Neuroendocrine tumors in patients with inflammatory bowel disease: a case series

Purpose The incidence of inflammatory bowel diseases (IBDs) and gastro-entero-pancreatic neuroendocrine tumors (GEP-NETs) has increased, but their potential association remains unclear. Chronic inflammation in IBD may contribute to enteroendocrine cell hyperplasia and neoplasia, though evidence for a causal link is limited. This case series describes the characteristics and outcomes of patients with coexisting IBD and GEP-NETs at a tertiary referral center. Methods Retrospective case series including all consecutive IBD patients who were referred to the IBD Unit at the IRCCS Humanitas Research Hospital, Rozzano, Milan, Italy, between January 2019 and December 2024 and who had been diagnosed with a GEP-NET. Results Nine Crohn's disease patients (44.4% female, mean IBD diagnosis age: 51.1 years) also had GEP-NETs. The median interval between IBD and GEP-NET diagnoses was 39.3 months (0-180). In the totality of six cases that underwent surgical intervention, NETs diagnosis was incidental on the surgical specimen. Lesion sites included ileum (3), appendix (3), stomach (2), and rectum (1). Most NETs were G1 (88.8%); one required somatostatin analogues due to metastases.

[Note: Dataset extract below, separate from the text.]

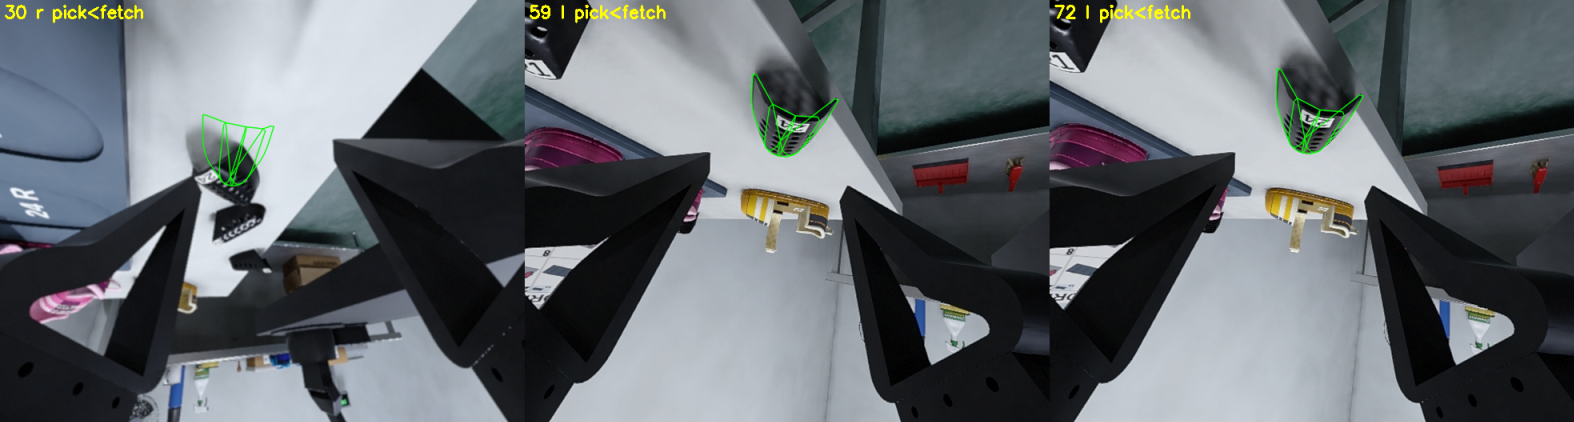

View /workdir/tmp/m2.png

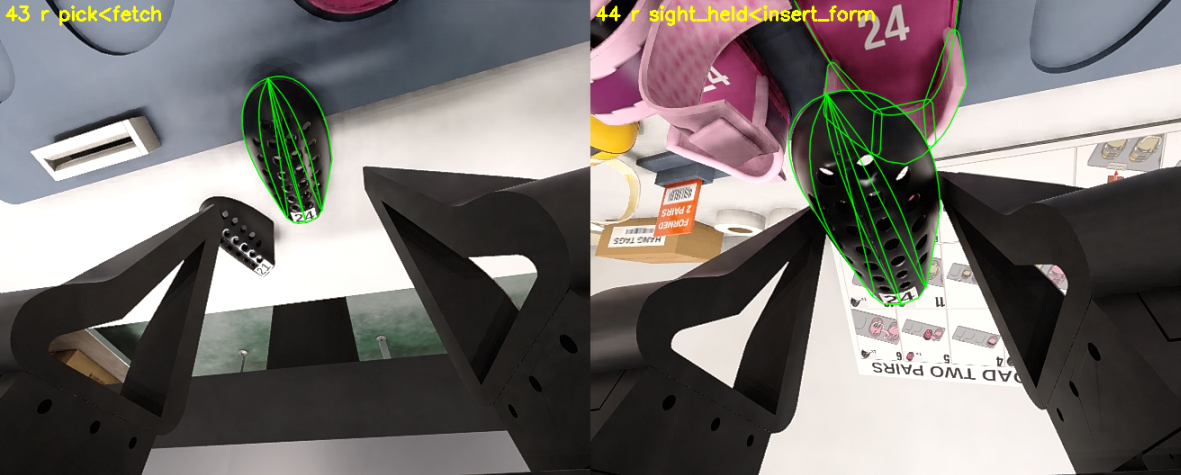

Treatments included surgery (6), endoscopy (2), and one pending. Over a median 24-month follow-up, no recurrences or disease-related deaths occurred. No cases of ulcerative colitis and concomitant GEP-NET 's diagnosis were observed in the patient cohort under consideration. Conclusions Patients with Crohn's disease may have a higher prevalence of GEP-NETs, possibly due to chronic inflammation and immune/microbiota dysregulation. This association does not appear to worsen disease outcomes. Larger studies are needed to explore underlying mechanisms.